As an example, he recalled a time as a pastor when he looked over the list of prospective church committee assignments and saw that the town mortician had been selected chairman of the hospital visitation committee.

“Nobody wants the mortician to come see them in the hospital, but that’s what they had, along with a guy on building and grounds who had grass growing up in the windows of his house,” he said with a laugh.

Much of humor is not about what is said, but how it is said, Thorn added.

“You need the ability to paint a picture with your words. A story has to be in you and the way you tell it has to be a secret,” he said. Never try to tell a story just like you heard it, but tell it with your own intonations and way of speaking, Thorn suggested.

“I believe timing is the secret of any story, and you get that from the people. They give you the signal. … Any person who really achieves things over the years is the person who knows how to read the people whose faces are in front of him, whether it’s good or bad,” he said.

Not that he always possessed that skill, he acknowledged. Thorn recalled his first banquet speech many years ago came at the request of then Baylor University President W.R. White.

Thorn summed up the evening simply: “It was a mess.”

A month later, White called him with a second engagement.

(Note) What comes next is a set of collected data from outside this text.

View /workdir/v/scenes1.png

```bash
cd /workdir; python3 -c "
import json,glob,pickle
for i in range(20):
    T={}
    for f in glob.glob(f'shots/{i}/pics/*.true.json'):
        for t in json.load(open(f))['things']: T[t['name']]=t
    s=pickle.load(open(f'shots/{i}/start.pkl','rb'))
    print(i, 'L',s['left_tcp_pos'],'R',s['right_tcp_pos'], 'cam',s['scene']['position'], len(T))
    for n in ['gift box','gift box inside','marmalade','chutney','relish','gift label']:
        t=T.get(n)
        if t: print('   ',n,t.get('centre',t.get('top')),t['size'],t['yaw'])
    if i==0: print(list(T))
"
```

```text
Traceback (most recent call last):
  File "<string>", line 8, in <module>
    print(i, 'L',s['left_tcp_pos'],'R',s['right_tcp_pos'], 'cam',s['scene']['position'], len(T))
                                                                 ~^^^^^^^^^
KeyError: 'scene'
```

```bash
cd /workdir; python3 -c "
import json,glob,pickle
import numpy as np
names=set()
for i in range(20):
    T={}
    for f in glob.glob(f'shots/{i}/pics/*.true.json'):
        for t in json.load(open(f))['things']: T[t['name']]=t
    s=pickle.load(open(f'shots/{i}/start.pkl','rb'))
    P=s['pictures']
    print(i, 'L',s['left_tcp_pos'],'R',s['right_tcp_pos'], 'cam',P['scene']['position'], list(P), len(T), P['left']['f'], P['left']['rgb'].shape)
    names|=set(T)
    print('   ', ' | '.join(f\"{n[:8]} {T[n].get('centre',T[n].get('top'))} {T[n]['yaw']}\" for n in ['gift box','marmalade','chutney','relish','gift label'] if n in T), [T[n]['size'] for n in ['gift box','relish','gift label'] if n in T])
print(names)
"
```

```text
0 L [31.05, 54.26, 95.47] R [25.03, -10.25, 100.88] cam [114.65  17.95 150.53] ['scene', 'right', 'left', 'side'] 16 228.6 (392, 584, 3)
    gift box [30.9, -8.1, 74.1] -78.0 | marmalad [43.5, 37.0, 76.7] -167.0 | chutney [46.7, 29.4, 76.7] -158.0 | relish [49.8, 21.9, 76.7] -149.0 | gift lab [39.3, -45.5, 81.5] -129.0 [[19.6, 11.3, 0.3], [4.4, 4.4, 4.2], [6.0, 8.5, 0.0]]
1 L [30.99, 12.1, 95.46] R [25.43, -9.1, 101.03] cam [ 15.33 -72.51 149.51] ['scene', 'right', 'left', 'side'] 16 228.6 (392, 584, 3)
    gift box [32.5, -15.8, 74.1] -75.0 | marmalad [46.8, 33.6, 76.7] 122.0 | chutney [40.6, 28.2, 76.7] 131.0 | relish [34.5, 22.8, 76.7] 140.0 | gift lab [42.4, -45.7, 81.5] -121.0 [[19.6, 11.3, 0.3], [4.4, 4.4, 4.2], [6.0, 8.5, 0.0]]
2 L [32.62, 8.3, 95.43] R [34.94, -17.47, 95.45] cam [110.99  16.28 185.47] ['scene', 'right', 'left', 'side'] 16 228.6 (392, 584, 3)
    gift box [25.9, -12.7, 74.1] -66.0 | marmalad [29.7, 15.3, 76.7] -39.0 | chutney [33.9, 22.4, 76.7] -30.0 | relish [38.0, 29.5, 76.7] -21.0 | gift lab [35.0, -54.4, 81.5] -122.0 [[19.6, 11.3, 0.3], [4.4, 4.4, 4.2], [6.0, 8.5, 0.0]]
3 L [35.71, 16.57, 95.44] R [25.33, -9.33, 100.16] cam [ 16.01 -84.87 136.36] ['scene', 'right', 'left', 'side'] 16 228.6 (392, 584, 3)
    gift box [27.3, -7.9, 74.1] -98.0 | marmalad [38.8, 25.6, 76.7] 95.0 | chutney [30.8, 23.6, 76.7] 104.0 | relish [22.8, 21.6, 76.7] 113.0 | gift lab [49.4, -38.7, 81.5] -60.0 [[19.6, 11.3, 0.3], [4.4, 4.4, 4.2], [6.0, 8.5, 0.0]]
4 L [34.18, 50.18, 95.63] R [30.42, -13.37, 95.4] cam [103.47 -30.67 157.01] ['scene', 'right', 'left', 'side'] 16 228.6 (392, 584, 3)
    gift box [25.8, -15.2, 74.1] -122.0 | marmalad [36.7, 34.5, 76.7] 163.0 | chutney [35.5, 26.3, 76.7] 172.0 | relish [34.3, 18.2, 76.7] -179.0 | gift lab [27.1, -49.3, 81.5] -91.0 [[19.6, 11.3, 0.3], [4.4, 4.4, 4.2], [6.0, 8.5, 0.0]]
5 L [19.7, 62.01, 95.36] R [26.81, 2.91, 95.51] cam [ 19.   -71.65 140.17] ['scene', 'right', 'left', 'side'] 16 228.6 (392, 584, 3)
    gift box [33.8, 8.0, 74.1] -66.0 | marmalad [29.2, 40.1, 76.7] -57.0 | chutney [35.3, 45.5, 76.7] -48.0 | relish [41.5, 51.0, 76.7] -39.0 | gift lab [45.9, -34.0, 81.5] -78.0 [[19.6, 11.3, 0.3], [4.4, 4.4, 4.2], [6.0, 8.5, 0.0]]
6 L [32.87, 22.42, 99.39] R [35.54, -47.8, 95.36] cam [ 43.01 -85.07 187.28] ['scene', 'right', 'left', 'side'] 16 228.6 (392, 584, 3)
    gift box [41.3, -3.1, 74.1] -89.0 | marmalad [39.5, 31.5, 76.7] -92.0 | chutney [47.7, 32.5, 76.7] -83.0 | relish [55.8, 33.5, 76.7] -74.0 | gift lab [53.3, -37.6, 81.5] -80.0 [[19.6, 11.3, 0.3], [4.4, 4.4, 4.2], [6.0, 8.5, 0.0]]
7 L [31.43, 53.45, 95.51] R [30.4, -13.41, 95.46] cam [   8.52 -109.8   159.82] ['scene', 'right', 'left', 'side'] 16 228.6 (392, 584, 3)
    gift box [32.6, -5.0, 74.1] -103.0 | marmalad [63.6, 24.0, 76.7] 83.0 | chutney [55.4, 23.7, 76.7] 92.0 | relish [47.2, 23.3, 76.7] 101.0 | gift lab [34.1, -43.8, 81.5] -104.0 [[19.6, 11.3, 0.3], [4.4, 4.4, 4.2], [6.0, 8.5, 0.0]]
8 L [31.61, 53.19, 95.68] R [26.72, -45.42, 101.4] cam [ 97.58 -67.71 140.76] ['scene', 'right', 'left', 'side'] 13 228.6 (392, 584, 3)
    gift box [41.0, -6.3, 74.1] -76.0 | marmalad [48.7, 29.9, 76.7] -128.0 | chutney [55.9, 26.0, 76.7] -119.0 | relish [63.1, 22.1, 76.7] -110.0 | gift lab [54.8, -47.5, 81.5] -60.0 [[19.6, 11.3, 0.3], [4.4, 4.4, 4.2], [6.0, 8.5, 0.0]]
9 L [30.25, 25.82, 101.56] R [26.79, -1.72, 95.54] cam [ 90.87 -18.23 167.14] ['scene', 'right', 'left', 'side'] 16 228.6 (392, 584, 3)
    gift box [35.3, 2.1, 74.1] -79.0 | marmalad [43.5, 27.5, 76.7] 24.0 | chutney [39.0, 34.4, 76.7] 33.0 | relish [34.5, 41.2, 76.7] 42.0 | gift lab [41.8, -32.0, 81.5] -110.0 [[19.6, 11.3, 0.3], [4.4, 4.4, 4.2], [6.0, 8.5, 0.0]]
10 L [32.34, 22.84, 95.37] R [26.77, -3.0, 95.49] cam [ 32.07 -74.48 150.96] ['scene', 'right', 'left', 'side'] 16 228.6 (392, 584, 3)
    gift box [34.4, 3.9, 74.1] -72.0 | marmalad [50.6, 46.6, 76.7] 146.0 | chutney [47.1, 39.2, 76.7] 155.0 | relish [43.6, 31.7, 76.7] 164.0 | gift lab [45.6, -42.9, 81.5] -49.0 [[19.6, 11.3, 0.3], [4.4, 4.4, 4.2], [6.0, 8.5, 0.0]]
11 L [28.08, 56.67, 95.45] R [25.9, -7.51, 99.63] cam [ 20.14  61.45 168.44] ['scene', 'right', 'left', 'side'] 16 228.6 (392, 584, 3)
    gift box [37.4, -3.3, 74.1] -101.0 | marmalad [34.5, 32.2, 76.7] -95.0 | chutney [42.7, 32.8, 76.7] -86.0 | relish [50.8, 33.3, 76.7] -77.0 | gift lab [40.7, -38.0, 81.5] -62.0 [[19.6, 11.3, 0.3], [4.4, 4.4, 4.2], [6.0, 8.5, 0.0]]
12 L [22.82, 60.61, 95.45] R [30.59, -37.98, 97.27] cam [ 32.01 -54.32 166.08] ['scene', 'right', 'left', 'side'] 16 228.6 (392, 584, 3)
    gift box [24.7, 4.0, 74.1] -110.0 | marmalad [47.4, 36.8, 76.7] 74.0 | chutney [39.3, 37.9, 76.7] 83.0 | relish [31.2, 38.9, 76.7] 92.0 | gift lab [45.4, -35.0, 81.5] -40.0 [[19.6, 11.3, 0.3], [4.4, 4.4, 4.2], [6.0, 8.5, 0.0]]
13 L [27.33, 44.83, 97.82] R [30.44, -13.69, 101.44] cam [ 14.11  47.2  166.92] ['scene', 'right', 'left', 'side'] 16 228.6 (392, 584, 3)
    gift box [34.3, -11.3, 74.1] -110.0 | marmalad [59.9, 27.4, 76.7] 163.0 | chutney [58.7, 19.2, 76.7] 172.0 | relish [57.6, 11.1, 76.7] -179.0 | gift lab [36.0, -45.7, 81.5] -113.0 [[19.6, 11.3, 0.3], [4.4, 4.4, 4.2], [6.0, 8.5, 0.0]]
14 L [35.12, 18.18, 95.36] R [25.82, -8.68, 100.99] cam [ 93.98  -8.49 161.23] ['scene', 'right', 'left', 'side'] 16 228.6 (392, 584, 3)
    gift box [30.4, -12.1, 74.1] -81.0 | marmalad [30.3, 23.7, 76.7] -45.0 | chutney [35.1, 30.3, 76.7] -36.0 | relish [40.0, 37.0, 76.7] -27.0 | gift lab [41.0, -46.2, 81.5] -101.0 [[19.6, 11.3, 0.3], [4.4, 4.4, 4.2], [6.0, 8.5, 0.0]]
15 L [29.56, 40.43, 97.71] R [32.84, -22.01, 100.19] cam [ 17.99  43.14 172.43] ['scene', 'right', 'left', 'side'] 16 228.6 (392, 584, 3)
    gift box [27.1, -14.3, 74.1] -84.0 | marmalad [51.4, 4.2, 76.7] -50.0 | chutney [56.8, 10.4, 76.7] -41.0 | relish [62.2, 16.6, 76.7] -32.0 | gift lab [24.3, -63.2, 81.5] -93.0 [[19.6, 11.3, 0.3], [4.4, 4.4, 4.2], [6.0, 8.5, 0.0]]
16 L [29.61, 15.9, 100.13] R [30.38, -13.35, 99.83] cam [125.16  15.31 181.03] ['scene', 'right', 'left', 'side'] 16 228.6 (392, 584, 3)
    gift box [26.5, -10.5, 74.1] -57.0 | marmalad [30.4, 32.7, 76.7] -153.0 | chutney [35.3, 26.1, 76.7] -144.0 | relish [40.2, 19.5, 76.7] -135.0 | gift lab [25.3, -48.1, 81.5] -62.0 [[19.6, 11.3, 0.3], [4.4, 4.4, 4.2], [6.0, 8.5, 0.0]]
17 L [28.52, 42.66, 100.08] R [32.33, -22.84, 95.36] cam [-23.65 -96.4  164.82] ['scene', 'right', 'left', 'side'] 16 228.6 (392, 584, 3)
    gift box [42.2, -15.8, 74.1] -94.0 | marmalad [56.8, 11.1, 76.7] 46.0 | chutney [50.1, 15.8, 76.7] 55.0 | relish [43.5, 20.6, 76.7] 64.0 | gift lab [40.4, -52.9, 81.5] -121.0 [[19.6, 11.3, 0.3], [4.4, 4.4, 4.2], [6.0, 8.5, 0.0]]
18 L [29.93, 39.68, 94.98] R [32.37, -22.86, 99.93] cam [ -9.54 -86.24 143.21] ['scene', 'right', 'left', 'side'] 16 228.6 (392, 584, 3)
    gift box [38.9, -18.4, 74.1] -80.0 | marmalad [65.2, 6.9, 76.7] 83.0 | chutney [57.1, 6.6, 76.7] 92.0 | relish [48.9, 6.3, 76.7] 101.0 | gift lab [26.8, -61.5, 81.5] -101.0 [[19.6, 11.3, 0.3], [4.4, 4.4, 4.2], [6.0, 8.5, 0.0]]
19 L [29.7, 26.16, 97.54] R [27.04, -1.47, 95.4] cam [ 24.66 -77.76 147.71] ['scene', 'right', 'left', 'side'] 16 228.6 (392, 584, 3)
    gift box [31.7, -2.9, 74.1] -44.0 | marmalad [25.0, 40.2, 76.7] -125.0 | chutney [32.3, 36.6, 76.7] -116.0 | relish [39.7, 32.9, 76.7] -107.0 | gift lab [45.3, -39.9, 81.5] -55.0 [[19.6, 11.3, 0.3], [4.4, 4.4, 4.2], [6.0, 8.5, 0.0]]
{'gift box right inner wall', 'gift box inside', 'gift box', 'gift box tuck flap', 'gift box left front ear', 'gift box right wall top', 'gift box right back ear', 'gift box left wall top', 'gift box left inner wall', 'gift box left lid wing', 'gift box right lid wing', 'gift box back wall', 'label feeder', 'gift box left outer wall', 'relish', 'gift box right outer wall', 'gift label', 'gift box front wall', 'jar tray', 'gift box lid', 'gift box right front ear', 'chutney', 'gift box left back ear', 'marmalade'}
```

Thorn told him, ‘You can’t imagine how bad it was.”

“Yes I can,” White told him. “I was there.”

“But he saw something I did not see, and that was the beginning,” Thorn recalled.

While he knows he is invited to entertain, Thorn works to do a bit more with his speeches. He wants his humorous speeches—like his sermons—to have content that will help people.

While his public speaking dates back several decades, Thorn insists he is not extroverted, and it remains difficult for him.

“Although I speak all the time, I never get up but that it’s a struggle,” Thorn said.

Nevertheless, he continues to speak around the state and nation. But he has a few rules he lives by when it comes to his public speaking career.

“I don’t advertise. If you’ve been in the ministry as long as I have and nobody wants you, you get the message pretty straight,” Thorn said.

Neither does he set fees. If asked, he tells people who invite him to speak to do whatever they usually do for guest speakers. About 25 percent of his engagements don’t cover his expenses.

But his skill and longevity keep him busy. This month, he will speak at the National Antique Car Convention, and next month he will speak to 113 county judges.

His popularity as a speaker began more than 60 years ago, he said, when he spoke at a Brotherhood convention.

After his speech, Pat Zondervan approached him and told him that if he would put that speech into a book, he would publish it. The book was titled A Bit of Honey. Six decades and four printings later, people still bring the book to Thorn to be signed.

Thorn insists he just does what comes naturally.

“Humor is tender. You can’t force humor. The worst thing in the world is for a fellow to try and can’t do it. It has to be spontaneous. It has to be natural,” he said.

The best humorists are effective communicators—just like the best preachers, he noted. If God has called someone to be a pastor, he has given that person the ability to communicate.

“God called you, get up and use what he gave you. Keep working at it and keep getting better. After a while, if you use what he gave you, you’re going to be unique, which is what God had in mind when he called you, not that you would be like some other guy.

“Find what’s natural to you and then develop it; then you become unique. You become what God intended.”